Materials and analysis

If they’re interested, expect them to request additional materials. With certainty: a financial model (24 months is sufficient) and your cap table. They might also ask for a dataroom. Even if they don’t, it’s always good to have one ready so you can share it and move the process faster.

After you share everything, they start analysing, going through the docs, and building internal conviction. The better structured the information you provide, and the faster you respond, the smoother this goes.

Internal discussions and follow-up meetings

The investment team meets, often weekly, to decide which startups to advance. If you get past this phase, expect multiple follow-ups: second, third, sometimes fourth meetings as they dig deeper into your business.

If until now you were in contact with a non-partner only, at some point you’ll also meet one of the partners. This meeting will be longer and more detailed.

At each step, expect to receive ad hoc questions or requests for materials. Make sure to send them as fast as possible.

The investment memo

So, one partner likes you. Now they need to convince the other partners that it’s worth investing in you.

The first thing they do is prepare an investment memo. This is an internal document which summarises all key aspects of the business and builds the internal business case. The better your materials, the faster and better this memo will be.

After it’s done, it gets circulated among all partners. If there’s conviction, you’ll likely be invited to present, most probably in person, to all the partners. Expect very tough questions. They want to challenge you!
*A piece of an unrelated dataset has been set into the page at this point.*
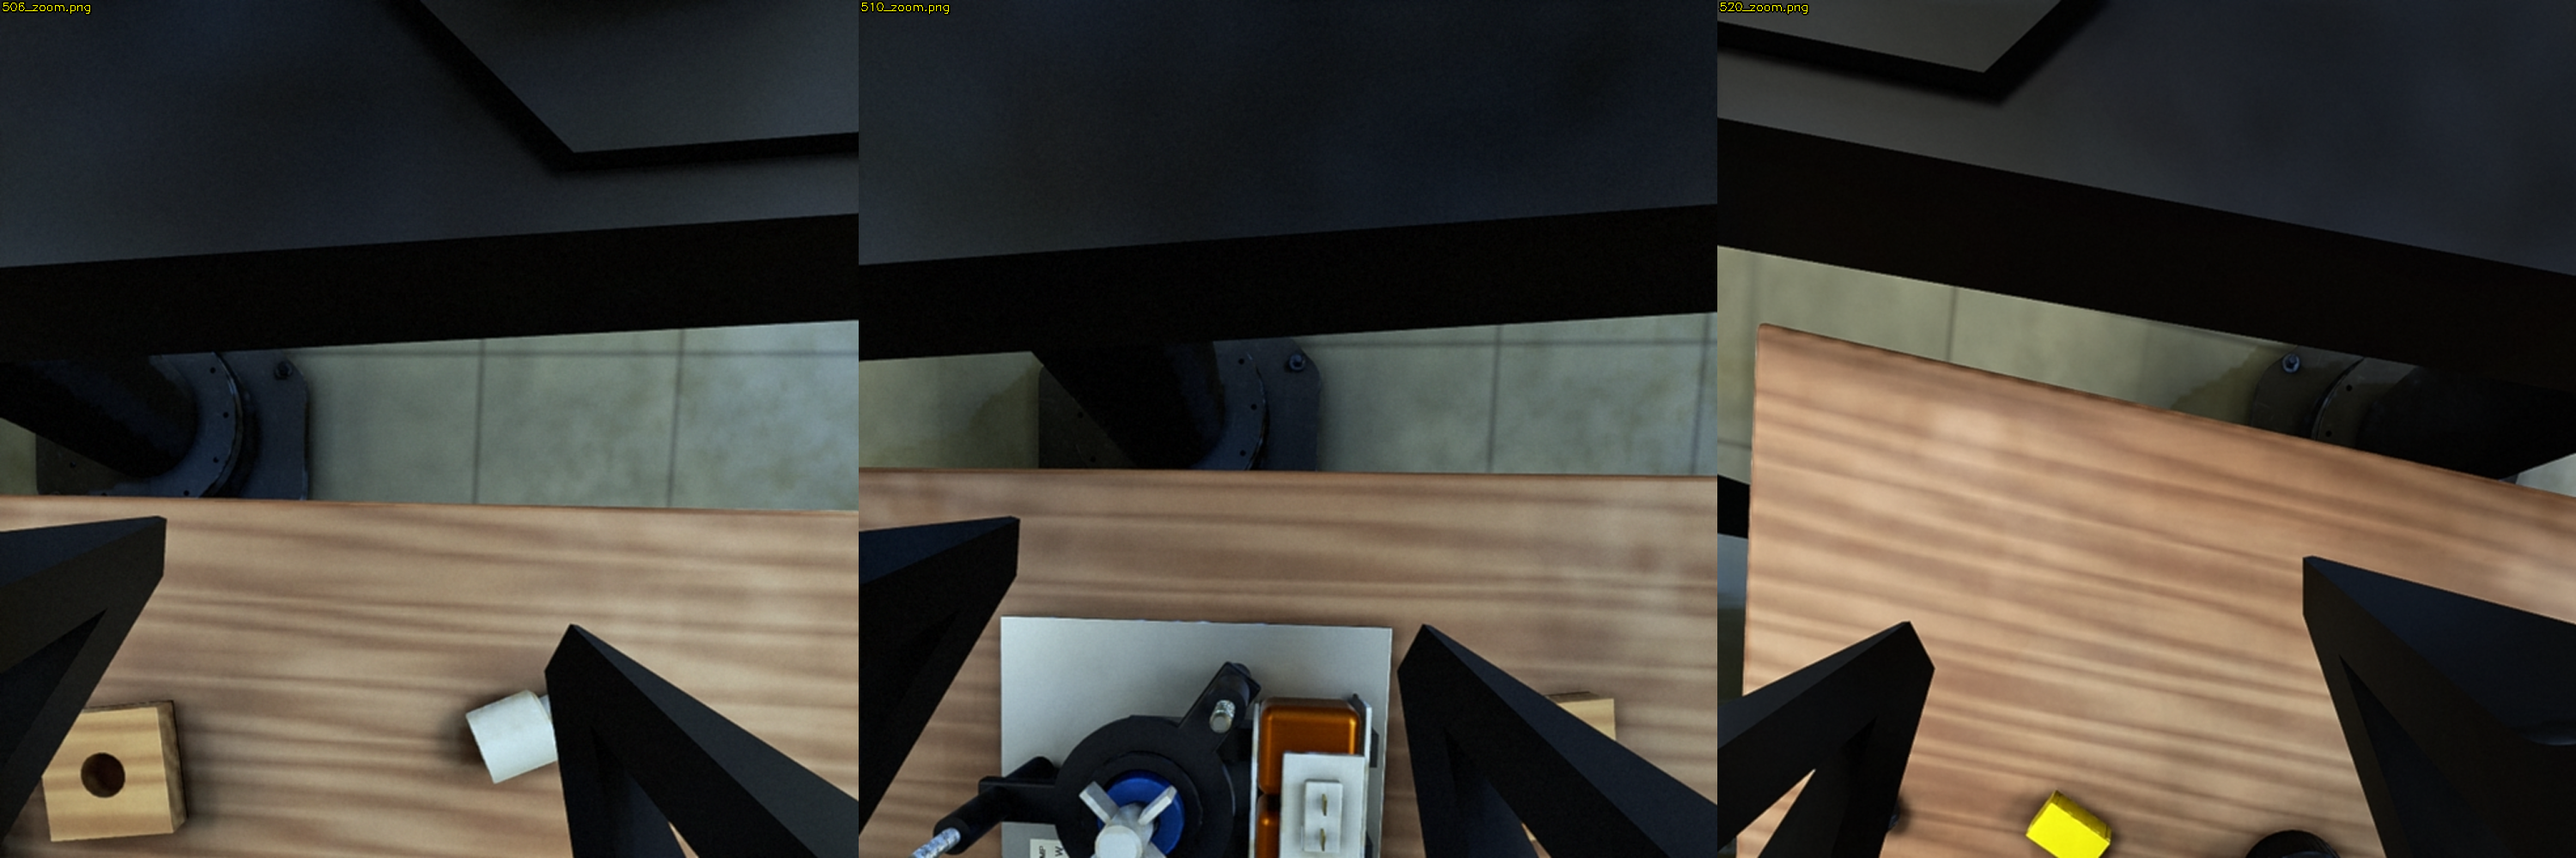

Around 3-5% of the original pool of startups that had a first meeting get to this point.

You can check some actual investment memos by Bessemer Ventures (a top global VC) here:

https://www.bvp.com/memos

The term sheet

Alright, the partner meeting went well. You receive a term sheet.

A term sheet is a non-binding document that outlines the key conditions of the investment: size, valuation, dilution, board rights, and more. You’ll probably spend some time negotiating the terms.

The good news is: after you sign the term sheet, your chances of actually receiving the investment are 90%+

Due diligence

As soon as you sign the term sheet, you’ll undergo proper due diligence. This includes legal DD (always), and in some cases financial and technical DD.

Legal DD means analysing your existing contracts, IP, trademarks, and corporate structure. Financial DD will only happen if you have financial history. Technical DD is often done by a third-party firm to analyse your technology, since VCs are rarely deeply technical.

In 99% of cases, this is mostly formal. Unless you have some well-hidden skeletons in the closet, you’ll move to the next step.

Investment Committee & Money in the bank

The Investment Committee, usually all partners, takes the final decision after a green light from the DD process. Some firms require an unanimous agreement, others require a majority. After the decision is made, they sign an investment resolution and wire you the money within 2-5 business days.

The stats

On average, only about 1-2% of startups that enter a VC process end up receiving a term sheet. That means to have a real shot, you need to reach out to at least 100 qualified investors, and by qualified, I mean ones that actually fit your stage, sector, and geography.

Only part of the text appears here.